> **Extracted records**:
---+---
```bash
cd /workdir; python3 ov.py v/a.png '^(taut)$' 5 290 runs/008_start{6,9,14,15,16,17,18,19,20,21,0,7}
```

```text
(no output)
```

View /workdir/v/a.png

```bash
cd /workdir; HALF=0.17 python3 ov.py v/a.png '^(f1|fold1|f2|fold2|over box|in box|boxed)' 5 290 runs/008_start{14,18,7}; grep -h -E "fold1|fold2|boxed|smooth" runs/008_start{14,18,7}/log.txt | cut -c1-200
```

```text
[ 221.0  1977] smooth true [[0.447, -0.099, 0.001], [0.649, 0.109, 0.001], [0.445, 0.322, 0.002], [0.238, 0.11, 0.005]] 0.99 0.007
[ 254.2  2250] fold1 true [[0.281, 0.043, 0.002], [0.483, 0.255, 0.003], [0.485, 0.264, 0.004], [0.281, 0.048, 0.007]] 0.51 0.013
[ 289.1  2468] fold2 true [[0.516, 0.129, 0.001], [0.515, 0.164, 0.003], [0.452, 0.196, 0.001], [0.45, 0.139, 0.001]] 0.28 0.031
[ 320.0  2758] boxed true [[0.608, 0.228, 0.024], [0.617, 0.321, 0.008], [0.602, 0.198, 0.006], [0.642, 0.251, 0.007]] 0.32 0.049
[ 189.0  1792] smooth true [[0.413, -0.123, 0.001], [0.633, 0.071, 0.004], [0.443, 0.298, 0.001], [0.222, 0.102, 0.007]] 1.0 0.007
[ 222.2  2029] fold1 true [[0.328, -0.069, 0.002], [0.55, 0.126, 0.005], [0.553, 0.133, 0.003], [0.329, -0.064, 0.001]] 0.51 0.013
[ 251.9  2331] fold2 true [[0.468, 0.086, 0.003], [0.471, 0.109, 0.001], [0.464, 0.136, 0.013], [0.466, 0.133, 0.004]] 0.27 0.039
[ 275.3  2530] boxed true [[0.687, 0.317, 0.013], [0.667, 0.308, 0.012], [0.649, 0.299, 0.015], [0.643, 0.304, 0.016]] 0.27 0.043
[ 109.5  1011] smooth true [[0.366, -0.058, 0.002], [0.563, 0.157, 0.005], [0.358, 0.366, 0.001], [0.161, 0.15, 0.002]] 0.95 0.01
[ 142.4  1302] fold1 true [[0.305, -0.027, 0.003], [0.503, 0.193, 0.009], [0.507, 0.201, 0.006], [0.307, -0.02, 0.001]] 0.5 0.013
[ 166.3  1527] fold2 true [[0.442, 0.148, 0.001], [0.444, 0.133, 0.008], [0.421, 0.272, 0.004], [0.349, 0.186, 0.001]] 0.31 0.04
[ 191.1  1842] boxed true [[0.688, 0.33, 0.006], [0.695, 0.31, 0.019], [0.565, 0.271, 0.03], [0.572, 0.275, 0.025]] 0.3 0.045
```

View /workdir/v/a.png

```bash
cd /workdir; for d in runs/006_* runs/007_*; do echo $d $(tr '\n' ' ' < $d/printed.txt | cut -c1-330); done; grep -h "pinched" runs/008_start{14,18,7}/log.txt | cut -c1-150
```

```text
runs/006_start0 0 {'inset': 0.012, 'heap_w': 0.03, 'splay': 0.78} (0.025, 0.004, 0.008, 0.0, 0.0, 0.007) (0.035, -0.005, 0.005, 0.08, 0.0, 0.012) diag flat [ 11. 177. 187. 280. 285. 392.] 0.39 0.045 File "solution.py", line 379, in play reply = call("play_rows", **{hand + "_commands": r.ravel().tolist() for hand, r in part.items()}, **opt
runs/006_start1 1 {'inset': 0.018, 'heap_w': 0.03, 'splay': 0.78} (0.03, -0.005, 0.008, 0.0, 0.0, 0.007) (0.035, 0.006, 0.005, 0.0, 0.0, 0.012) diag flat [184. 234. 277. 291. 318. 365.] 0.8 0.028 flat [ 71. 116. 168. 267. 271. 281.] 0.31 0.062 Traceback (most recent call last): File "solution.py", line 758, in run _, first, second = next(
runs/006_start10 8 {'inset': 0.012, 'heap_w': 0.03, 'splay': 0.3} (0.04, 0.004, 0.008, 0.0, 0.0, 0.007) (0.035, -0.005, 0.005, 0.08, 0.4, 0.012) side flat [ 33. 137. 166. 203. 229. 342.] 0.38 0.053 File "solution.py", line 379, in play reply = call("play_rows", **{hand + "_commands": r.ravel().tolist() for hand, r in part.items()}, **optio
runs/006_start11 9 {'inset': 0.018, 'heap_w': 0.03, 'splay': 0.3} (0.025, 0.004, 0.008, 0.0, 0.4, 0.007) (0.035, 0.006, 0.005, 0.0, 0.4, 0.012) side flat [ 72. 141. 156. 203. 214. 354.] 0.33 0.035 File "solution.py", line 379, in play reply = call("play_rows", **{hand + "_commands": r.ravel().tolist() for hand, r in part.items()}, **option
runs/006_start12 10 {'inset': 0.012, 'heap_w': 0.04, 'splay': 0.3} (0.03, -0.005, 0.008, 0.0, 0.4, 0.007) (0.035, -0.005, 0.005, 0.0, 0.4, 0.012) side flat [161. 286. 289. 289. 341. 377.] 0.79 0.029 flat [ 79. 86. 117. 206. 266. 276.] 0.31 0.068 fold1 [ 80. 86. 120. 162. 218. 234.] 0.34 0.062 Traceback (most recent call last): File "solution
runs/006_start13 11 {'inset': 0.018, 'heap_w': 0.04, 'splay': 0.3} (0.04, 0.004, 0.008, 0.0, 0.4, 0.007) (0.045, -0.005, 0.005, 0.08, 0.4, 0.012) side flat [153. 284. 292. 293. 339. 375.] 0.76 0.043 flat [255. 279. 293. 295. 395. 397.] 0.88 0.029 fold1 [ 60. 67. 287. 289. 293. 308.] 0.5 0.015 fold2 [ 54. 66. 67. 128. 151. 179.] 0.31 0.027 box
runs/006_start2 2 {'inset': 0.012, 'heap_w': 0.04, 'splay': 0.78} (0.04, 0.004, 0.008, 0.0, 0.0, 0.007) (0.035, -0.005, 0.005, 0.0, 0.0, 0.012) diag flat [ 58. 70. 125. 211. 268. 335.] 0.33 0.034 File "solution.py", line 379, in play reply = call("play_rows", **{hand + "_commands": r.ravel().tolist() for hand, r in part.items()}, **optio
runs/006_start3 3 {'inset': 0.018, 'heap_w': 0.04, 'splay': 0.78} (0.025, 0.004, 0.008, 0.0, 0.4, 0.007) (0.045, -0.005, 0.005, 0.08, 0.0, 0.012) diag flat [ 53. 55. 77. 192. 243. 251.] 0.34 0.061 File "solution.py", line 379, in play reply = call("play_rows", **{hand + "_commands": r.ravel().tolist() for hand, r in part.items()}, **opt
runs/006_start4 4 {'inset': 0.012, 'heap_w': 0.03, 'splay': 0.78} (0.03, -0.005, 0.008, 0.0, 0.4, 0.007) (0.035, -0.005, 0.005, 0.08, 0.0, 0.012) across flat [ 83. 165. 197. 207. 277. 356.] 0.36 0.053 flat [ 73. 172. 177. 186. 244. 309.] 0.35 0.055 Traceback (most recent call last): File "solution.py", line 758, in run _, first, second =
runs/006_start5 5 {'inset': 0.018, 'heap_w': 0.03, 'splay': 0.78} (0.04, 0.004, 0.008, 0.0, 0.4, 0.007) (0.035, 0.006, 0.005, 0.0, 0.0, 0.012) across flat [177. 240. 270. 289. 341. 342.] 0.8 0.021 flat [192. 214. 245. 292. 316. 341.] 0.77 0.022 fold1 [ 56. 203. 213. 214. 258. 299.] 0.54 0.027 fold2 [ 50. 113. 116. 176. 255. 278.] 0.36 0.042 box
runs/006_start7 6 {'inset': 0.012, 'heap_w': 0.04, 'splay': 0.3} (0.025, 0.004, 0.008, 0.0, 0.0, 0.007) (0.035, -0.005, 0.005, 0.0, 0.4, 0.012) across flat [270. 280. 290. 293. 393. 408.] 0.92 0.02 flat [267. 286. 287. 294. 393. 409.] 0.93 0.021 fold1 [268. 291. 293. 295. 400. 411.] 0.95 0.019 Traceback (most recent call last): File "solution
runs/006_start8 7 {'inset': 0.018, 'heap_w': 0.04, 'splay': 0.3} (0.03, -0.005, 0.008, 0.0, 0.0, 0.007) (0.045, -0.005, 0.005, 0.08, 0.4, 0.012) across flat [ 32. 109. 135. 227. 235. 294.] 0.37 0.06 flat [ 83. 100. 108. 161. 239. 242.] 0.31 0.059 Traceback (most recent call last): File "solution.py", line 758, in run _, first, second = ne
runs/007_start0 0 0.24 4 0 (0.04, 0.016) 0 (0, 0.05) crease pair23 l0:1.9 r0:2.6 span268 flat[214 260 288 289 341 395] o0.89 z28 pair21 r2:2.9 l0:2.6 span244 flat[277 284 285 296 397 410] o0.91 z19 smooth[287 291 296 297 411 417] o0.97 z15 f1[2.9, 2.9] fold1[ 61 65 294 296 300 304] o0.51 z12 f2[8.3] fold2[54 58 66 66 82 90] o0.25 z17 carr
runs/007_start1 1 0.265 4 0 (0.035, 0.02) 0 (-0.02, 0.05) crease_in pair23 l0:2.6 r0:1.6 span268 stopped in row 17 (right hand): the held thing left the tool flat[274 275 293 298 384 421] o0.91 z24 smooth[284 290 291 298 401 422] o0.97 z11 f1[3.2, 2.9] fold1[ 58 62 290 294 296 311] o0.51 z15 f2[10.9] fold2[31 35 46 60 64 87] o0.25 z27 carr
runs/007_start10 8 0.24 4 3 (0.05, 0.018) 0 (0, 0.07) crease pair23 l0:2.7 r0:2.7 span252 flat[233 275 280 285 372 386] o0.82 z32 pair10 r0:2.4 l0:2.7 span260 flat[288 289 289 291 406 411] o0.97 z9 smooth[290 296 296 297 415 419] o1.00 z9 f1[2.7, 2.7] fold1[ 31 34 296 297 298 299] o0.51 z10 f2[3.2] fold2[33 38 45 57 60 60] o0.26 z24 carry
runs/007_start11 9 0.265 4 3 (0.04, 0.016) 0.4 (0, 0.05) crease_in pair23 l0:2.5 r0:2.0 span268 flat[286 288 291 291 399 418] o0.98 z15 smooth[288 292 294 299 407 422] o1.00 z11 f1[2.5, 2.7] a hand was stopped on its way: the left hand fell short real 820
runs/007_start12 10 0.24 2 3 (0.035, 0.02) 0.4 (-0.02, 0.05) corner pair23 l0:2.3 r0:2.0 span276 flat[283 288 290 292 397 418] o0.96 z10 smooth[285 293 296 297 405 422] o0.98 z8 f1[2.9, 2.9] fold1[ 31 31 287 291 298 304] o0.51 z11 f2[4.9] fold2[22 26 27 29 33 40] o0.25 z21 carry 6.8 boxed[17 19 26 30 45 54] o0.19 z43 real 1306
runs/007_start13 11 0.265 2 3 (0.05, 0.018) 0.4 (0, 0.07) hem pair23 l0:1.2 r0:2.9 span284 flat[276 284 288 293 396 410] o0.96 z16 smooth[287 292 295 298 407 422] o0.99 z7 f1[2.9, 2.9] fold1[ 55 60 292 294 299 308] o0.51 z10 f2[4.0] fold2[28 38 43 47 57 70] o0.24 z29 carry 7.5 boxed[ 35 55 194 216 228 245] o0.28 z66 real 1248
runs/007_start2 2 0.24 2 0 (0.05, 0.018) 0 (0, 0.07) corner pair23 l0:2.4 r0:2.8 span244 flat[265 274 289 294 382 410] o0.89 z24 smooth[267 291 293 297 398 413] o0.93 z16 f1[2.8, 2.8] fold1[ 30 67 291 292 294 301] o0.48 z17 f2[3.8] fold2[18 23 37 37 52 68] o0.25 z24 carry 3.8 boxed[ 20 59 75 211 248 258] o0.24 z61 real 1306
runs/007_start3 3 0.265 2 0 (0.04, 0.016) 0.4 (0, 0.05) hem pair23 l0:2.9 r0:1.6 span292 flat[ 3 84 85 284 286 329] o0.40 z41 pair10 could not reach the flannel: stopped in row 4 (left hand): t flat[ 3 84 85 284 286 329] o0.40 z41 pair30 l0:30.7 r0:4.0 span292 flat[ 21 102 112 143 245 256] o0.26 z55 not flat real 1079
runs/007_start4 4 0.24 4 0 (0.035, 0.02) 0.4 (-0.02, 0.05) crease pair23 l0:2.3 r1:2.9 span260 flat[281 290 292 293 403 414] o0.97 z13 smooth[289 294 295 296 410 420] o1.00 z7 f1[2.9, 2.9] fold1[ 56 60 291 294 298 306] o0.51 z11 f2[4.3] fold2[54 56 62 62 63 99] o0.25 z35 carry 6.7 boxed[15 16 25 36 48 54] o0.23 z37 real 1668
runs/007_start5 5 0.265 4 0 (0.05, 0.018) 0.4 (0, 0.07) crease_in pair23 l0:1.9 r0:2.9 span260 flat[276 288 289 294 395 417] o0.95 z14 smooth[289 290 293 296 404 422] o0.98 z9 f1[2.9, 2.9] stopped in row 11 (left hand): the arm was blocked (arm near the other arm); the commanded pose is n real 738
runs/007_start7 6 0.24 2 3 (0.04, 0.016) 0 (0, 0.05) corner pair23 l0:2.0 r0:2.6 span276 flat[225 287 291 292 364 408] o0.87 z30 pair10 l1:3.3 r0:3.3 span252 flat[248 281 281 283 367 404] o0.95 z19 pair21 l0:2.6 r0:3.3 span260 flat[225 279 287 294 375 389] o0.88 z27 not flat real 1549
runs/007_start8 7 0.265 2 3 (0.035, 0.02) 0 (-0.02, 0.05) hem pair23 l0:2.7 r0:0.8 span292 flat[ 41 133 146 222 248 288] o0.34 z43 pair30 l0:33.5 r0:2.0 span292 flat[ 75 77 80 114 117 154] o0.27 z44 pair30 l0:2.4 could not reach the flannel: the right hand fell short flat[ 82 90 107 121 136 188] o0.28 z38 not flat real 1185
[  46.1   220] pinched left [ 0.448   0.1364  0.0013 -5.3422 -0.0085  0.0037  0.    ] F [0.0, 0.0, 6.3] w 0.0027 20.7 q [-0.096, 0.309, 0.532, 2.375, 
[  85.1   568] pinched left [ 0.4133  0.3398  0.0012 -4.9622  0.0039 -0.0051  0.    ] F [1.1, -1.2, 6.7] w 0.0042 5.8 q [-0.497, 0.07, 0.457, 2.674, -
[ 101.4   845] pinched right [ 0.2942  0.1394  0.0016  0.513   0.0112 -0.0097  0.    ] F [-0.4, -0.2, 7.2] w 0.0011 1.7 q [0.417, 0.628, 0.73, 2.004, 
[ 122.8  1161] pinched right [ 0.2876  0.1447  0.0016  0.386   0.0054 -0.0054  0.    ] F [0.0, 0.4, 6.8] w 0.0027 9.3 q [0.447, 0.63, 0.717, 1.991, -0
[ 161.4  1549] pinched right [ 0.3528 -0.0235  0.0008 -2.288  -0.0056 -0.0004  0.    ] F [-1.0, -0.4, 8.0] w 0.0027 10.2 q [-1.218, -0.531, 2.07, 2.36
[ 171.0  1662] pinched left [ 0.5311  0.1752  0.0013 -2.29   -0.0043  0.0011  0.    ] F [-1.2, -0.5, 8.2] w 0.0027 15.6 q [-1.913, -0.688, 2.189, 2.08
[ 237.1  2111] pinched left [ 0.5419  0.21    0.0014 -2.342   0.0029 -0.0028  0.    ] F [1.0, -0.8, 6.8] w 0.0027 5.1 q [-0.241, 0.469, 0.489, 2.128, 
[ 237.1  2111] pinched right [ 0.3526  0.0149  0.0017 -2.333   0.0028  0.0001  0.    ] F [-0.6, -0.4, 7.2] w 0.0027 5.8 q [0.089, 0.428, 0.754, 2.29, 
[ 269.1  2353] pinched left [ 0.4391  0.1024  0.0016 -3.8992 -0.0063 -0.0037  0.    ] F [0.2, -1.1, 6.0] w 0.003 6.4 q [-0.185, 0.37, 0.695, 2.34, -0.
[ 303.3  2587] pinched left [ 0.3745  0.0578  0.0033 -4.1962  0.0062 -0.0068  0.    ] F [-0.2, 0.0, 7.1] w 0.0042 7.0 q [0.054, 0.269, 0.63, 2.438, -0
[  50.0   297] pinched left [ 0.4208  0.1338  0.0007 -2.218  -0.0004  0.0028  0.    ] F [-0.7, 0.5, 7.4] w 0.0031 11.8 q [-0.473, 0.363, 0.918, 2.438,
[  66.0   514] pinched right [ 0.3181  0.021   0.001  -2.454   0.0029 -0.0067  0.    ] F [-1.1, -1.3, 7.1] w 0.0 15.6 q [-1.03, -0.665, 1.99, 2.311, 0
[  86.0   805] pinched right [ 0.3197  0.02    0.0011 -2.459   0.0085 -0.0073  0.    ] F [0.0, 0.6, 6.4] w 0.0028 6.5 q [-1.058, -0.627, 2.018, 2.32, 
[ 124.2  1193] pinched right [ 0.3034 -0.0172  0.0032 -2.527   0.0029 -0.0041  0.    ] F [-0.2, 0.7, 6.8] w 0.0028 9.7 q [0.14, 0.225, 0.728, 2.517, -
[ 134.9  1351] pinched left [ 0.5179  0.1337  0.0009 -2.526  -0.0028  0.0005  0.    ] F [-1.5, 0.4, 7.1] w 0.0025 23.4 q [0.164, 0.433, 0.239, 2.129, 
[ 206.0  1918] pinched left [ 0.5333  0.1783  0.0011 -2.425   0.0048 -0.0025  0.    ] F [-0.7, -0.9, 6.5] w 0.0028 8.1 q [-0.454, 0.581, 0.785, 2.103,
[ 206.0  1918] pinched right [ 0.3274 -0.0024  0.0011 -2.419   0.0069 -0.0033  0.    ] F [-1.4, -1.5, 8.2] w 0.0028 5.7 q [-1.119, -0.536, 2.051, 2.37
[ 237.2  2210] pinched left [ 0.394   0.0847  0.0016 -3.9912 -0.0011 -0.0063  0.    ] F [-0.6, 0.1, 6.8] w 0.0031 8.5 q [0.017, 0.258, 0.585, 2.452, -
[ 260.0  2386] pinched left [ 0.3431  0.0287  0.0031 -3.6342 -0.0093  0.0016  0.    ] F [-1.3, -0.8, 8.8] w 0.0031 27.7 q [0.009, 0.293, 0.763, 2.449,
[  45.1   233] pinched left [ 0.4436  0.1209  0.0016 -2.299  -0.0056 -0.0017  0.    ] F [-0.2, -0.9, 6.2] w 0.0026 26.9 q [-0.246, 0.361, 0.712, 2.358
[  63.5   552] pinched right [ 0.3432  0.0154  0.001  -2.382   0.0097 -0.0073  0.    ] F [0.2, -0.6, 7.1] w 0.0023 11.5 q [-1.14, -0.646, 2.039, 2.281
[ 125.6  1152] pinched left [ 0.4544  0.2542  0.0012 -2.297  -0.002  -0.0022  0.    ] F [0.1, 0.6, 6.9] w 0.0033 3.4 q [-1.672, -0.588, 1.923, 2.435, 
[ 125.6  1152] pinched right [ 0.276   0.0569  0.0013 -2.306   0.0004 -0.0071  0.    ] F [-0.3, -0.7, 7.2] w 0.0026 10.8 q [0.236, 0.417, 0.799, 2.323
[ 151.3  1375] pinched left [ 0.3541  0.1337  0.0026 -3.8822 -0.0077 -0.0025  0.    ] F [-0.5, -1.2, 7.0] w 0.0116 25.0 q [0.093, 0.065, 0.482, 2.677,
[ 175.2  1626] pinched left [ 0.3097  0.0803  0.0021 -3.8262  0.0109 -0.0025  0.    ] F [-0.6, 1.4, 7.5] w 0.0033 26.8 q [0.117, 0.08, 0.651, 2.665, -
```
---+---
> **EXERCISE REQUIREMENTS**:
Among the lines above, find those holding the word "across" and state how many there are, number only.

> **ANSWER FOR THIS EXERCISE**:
4